Все одобрили мое предложение и поклялись, что не утаят ни малейшей крупинки золота от остальных. Если же у кого-то найдется припрятанное золото, оно должно быть у него отобрано и поделено между остальными. Наш пушкарь добавил еще одно совершенно правильное и справедливое условие: если кто-либо из нас в продолжение пути, вплоть до самого возвращения в Португалию, выиграет у другого деньги или золото либо стоимость их путем пари, состязания, заклада или игры, то должен будет возвратить выигрыш под угрозой быть лишенным нашей поддержки и изгнанным. Это необходимо было для того, чтобы предупредить заклады и азартную игру, в чем наши всячески изощрялись, хотя не имели при себе ни карт, ни костей.
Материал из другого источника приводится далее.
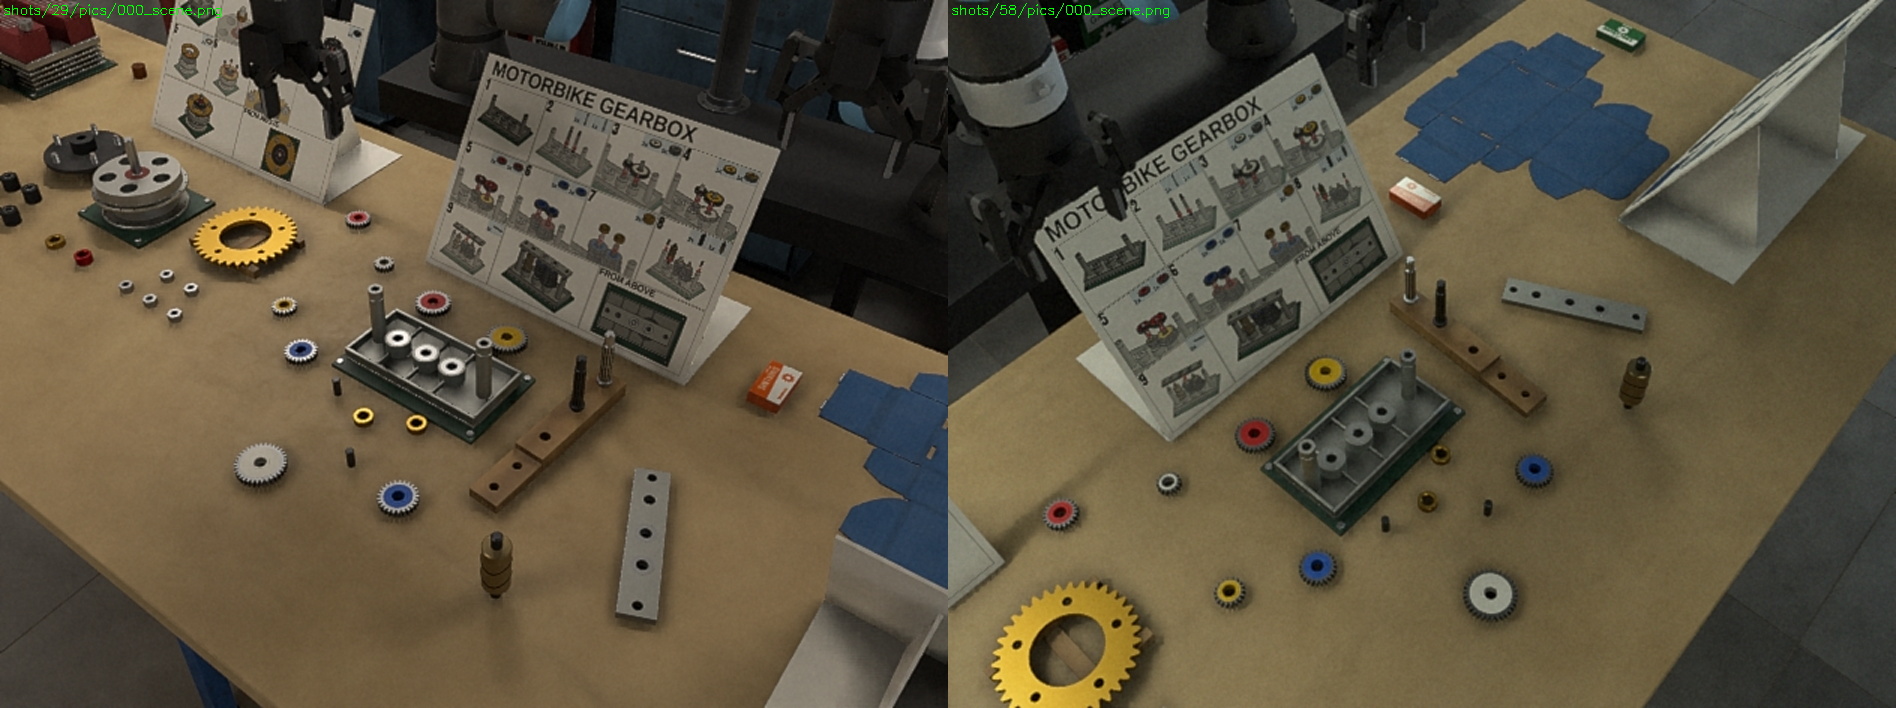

Заключив это разумное соглашение, мы принялись за работу, разъяснив неграм, что от них требуется. Мы работали в верхнем течении реки, на обеих ее берегах и на дне. Около трех недель провели мы так, плескаясь в воде. За это время, двигаясь в нужном направлении, мы прошли миль шесть, не больше. И чем выше мы поднимались, тем больше находили золота, покуда, пройдя мимо ската одного холма, внезапно не обнаружили, что золото иссякло и дальше его нет ни крупинки. И мне вдруг пришла на ум мысль: а не смыто ли найденное нами золото со ската этого холма?
Мы тотчас же возвратились к холму и принялись исследовать его. Земля оказалась рыхлая, желтовато-глинистого оттенка; в некоторых местах попадался белый твердый камень – когда впоследствии я описывал его знающим людям, те сказали, что это плавиковый шпат, который находится в руде и окружает золото в залежах. Но будь это даже чистое золото, у нас все равно не было орудий, чтобы его добыть. Мы так и оставили его. Разрывая рыхлую землю пальцами, мы добрались до одного поразительного места, где около двух бушелей земли обвалилось чуть ли не от одного прикосновения, обнаружив большое количество золота. Мы заботливо подобрали землю, промыли ее в воде, и в наших руках остался чистый золотой песок. Но примечательнее всего то, что, сняв рыхлый слой земли, мы добрались до твердого камня и там уже не было ни единой крупинки золота.